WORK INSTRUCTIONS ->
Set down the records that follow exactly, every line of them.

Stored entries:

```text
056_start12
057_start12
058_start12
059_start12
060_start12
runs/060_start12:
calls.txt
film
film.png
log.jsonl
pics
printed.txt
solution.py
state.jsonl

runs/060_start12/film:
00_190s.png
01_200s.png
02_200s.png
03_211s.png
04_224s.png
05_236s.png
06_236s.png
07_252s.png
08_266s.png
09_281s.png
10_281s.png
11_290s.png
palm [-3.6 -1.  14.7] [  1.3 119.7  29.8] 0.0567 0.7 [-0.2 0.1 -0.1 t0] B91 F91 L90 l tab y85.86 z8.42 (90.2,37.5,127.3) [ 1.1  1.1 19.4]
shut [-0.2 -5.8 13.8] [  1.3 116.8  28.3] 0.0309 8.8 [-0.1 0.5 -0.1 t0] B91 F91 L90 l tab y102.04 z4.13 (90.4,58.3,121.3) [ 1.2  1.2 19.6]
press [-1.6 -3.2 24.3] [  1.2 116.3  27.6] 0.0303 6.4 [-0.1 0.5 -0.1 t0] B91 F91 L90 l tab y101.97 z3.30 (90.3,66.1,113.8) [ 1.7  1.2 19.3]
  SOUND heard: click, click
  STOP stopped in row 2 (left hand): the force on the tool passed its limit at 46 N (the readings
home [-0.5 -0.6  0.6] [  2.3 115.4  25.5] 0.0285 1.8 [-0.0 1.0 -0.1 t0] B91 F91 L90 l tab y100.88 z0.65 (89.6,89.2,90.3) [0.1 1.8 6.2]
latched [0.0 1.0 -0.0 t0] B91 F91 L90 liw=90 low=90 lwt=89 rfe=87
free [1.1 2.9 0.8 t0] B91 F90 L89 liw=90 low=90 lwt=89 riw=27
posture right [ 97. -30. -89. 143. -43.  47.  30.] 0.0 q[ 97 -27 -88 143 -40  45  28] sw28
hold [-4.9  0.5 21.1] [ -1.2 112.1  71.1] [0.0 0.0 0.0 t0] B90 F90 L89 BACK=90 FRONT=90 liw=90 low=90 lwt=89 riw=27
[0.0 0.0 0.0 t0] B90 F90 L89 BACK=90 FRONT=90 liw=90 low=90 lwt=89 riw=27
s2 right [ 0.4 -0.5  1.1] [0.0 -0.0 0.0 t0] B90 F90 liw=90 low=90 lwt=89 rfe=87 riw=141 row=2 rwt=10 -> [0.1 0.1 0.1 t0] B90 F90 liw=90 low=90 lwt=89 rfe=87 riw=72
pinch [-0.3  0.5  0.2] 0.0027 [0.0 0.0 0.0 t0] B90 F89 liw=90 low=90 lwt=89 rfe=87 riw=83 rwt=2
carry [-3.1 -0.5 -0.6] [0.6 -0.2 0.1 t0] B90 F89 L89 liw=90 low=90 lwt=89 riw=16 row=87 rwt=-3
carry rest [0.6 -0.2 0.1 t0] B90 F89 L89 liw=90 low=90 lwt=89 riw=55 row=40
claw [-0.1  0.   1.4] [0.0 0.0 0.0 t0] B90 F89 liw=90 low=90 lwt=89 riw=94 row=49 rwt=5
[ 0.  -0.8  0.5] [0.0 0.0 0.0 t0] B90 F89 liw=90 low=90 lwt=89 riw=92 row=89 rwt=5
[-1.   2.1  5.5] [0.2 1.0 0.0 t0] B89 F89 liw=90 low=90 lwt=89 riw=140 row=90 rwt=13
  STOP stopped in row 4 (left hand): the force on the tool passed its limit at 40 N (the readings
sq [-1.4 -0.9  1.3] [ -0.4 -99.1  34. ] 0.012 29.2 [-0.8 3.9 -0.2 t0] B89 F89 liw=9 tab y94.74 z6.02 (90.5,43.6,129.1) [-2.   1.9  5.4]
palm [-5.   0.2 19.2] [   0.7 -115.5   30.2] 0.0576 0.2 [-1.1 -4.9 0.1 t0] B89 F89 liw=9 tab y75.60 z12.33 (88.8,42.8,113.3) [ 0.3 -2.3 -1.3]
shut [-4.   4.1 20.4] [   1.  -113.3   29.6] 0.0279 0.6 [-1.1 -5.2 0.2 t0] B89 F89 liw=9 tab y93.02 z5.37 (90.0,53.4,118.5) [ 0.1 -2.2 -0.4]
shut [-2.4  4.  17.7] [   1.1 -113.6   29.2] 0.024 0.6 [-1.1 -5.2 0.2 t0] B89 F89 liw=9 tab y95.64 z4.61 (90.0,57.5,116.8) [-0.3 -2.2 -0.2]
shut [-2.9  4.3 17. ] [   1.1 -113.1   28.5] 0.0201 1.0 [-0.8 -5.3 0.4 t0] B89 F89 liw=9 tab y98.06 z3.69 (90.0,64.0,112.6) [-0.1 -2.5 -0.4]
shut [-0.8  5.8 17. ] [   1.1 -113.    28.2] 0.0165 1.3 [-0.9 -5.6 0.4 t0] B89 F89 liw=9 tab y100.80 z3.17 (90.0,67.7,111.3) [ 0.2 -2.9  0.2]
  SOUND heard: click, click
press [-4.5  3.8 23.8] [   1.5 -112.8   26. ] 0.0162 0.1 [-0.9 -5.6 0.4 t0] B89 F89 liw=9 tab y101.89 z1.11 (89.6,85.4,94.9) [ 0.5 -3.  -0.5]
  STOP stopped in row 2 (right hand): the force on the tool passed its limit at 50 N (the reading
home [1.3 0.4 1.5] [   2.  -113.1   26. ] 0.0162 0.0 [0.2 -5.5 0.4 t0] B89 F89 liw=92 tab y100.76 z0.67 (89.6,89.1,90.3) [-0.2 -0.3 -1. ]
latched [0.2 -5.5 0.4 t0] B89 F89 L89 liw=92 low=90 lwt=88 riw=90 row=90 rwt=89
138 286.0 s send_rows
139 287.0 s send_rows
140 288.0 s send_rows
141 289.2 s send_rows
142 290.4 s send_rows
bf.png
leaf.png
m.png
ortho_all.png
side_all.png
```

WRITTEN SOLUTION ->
```text
056_start12
057_start12
058_start12
059_start12
060_start12
runs/060_start12:
calls.txt
film
film.png
log.jsonl
pics
printed.txt
solution.py
state.jsonl

runs/060_start12/film:
00_190s.png
01_200s.png
02_200s.png
03_211s.png
04_224s.png
05_236s.png
06_236s.png
07_252s.png
08_266s.png
09_281s.png
10_281s.png
11_290s.png
palm [-3.6 -1.  14.7] [  1.3 119.7  29.8] 0.0567 0.7 [-0.2 0.1 -0.1 t0] B91 F91 L90 l tab y85.86 z8.42 (90.2,37.5,127.3) [ 1.1  1.1 19.4]
shut [-0.2 -5.8 13.8] [  1.3 116.8  28.3] 0.0309 8.8 [-0.1 0.5 -0.1 t0] B91 F91 L90 l tab y102.04 z4.13 (90.4,58.3,121.3) [ 1.2  1.2 19.6]
press [-1.6 -3.2 24.3] [  1.2 116.3  27.6] 0.0303 6.4 [-0.1 0.5 -0.1 t0] B91 F91 L90 l tab y101.97 z3.30 (90.3,66.1,113.8) [ 1.7  1.2 19.3]
  SOUND heard: click, click
  STOP stopped in row 2 (left hand): the force on the tool passed its limit at 46 N (the readings
home [-0.5 -0.6  0.6] [  2.3 115.4  25.5] 0.0285 1.8 [-0.0 1.0 -0.1 t0] B91 F91 L90 l tab y100.88 z0.65 (89.6,89.2,90.3) [0.1 1.8 6.2]
latched [0.0 1.0 -0.0 t0] B91 F91 L90 liw=90 low=90 lwt=89 rfe=87
free [1.1 2.9 0.8 t0] B91 F90 L89 liw=90 low=90 lwt=89 riw=27
posture right [ 97. -30. -89. 143. -43.  47.  30.] 0.0 q[ 97 -27 -88 143 -40  45  28] sw28
hold [-4.9  0.5 21.1] [ -1.2 112.1  71.1] [0.0 0.0 0.0 t0] B90 F90 L89 BACK=90 FRONT=90 liw=90 low=90 lwt=89 riw=27
[0.0 0.0 0.0 t0] B90 F90 L89 BACK=90 FRONT=90 liw=90 low=90 lwt=89 riw=27
s2 right [ 0.4 -0.5  1.1] [0.0 -0.0 0.0 t0] B90 F90 liw=90 low=90 lwt=89 rfe=87 riw=141 row=2 rwt=10 -> [0.1 0.1 0.1 t0] B90 F90 liw=90 low=90 lwt=89 rfe=87 riw=72
pinch [-0.3  0.5  0.2] 0.0027 [0.0 0.0 0.0 t0] B90 F89 liw=90 low=90 lwt=89 rfe=87 riw=83 rwt=2
carry [-3.1 -0.5 -0.6] [0.6 -0.2 0.1 t0] B90 F89 L89 liw=90 low=90 lwt=89 riw=16 row=87 rwt=-3
carry rest [0.6 -0.2 0.1 t0] B90 F89 L89 liw=90 low=90 lwt=89 riw=55 row=40
claw [-0.1  0.   1.4] [0.0 0.0 0.0 t0] B90 F89 liw=90 low=90 lwt=89 riw=94 row=49 rwt=5
[ 0.  -0.8  0.5] [0.0 0.0 0.0 t0] B90 F89 liw=90 low=90 lwt=89 riw=92 row=89 rwt=5
[-1.   2.1  5.5] [0.2 1.0 0.0 t0] B89 F89 liw=90 low=90 lwt=89 riw=140 row=90 rwt=13
  STOP stopped in row 4 (left hand): the force on the tool passed its limit at 40 N (the readings
sq [-1.4 -0.9  1.3] [ -0.4 -99.1  34. ] 0.012 29.2 [-0.8 3.9 -0.2 t0] B89 F89 liw=9 tab y94.74 z6.02 (90.5,43.6,129.1) [-2.   1.9  5.4]
palm [-5.   0.2 19.2] [   0.7 -115.5   30.2] 0.0576 0.2 [-1.1 -4.9 0.1 t0] B89 F89 liw=9 tab y75.60 z12.33 (88.8,42.8,113.3) [ 0.3 -2.3 -1.3]
shut [-4.   4.1 20.4] [   1.  -113.3   29.6] 0.0279 0.6 [-1.1 -5.2 0.2 t0] B89 F89 liw=9 tab y93.02 z5.37 (90.0,53.4,118.5) [ 0.1 -2.2 -0.4]
shut [-2.4  4.  17.7] [   1.1 -113.6   29.2] 0.024 0.6 [-1.1 -5.2 0.2 t0] B89 F89 liw=9 tab y95.64 z4.61 (90.0,57.5,116.8) [-0.3 -2.2 -0.2]
shut [-2.9  4.3 17. ] [   1.1 -113.1   28.5] 0.0201 1.0 [-0.8 -5.3 0.4 t0] B89 F89 liw=9 tab y98.06 z3.69 (90.0,64.0,112.6) [-0.1 -2.5 -0.4]
shut [-0.8  5.8 17. ] [   1.1 -113.    28.2] 0.0165 1.3 [-0.9 -5.6 0.4 t0] B89 F89 liw=9 tab y100.80 z3.17 (90.0,67.7,111.3) [ 0.2 -2.9  0.2]
  SOUND heard: click, click
press [-4.5  3.8 23.8] [   1.5 -112.8   26. ] 0.0162 0.1 [-0.9 -5.6 0.4 t0] B89 F89 liw=9 tab y101.89 z1.11 (89.6,85.4,94.9) [ 0.5 -3.  -0.5]
  STOP stopped in row 2 (right hand): the force on the tool passed its limit at 50 N (the reading
home [1.3 0.4 1.5] [   2.  -113.1   26. ] 0.0162 0.0 [0.2 -5.5 0.4 t0] B89 F89 liw=92 tab y100.76 z0.67 (89.6,89.1,90.3) [-0.2 -0.3 -1. ]
latched [0.2 -5.5 0.4 t0] B89 F89 L89 liw=92 low=90 lwt=88 riw=90 row=90 rwt=89
138 286.0 s send_rows
139 287.0 s send_rows
140 288.0 s send_rows
141 289.2 s send_rows
142 290.4 s send_rows
bf.png
leaf.png
m.png
ortho_all.png
side_all.png
```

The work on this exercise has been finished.